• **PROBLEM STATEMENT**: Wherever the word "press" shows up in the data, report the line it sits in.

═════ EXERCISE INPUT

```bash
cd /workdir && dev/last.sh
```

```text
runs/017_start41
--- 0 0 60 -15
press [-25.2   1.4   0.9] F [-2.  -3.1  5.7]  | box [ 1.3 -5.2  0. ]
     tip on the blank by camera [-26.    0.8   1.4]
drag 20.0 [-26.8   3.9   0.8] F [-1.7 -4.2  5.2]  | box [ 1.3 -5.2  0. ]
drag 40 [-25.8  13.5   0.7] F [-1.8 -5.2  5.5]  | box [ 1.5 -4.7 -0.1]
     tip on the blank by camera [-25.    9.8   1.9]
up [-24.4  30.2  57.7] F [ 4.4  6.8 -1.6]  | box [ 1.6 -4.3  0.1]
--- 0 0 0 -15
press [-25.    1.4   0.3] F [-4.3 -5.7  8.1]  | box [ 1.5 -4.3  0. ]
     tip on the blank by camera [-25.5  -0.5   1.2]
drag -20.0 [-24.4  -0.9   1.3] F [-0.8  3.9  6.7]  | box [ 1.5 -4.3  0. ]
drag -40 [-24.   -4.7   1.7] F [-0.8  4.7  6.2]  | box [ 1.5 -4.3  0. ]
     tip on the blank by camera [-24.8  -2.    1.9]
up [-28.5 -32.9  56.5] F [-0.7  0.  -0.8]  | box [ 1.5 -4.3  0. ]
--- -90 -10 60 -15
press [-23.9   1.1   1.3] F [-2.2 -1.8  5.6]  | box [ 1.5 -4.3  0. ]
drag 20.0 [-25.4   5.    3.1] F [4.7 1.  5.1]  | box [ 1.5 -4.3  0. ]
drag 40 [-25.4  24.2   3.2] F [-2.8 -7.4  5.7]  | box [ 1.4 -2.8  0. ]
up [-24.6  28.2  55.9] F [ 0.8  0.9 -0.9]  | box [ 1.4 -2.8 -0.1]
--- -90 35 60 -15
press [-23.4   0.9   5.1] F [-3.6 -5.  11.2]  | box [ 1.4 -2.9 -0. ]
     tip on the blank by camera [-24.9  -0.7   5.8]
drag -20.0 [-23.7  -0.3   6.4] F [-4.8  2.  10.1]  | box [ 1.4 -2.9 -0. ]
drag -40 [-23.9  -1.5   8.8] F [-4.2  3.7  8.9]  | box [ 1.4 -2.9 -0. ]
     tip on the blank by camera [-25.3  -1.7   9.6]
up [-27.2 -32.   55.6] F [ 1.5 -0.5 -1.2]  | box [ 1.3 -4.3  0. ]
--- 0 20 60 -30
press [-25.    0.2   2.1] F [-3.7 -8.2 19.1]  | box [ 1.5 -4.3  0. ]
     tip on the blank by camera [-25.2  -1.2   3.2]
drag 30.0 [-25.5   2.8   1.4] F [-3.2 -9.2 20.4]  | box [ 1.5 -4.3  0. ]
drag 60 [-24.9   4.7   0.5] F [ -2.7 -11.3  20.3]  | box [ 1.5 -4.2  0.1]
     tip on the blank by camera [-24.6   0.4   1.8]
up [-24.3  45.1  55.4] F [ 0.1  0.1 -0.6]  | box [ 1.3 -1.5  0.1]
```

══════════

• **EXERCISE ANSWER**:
press [-25.2   1.4   0.9] F [-2.  -3.1  5.7]  | box [ 1.3 -5.2  0. ]
press [-25.    1.4   0.3] F [-4.3 -5.7  8.1]  | box [ 1.5 -4.3  0. ]
press [-23.9   1.1   1.3] F [-2.2 -1.8  5.6]  | box [ 1.5 -4.3  0. ]
press [-23.4   0.9   5.1] F [-3.6 -5.  11.2]  | box [ 1.4 -2.9 -0. ]
press [-25.    0.2   2.1] F [-3.7 -8.2 19.1]  | box [ 1.5 -4.3  0. ]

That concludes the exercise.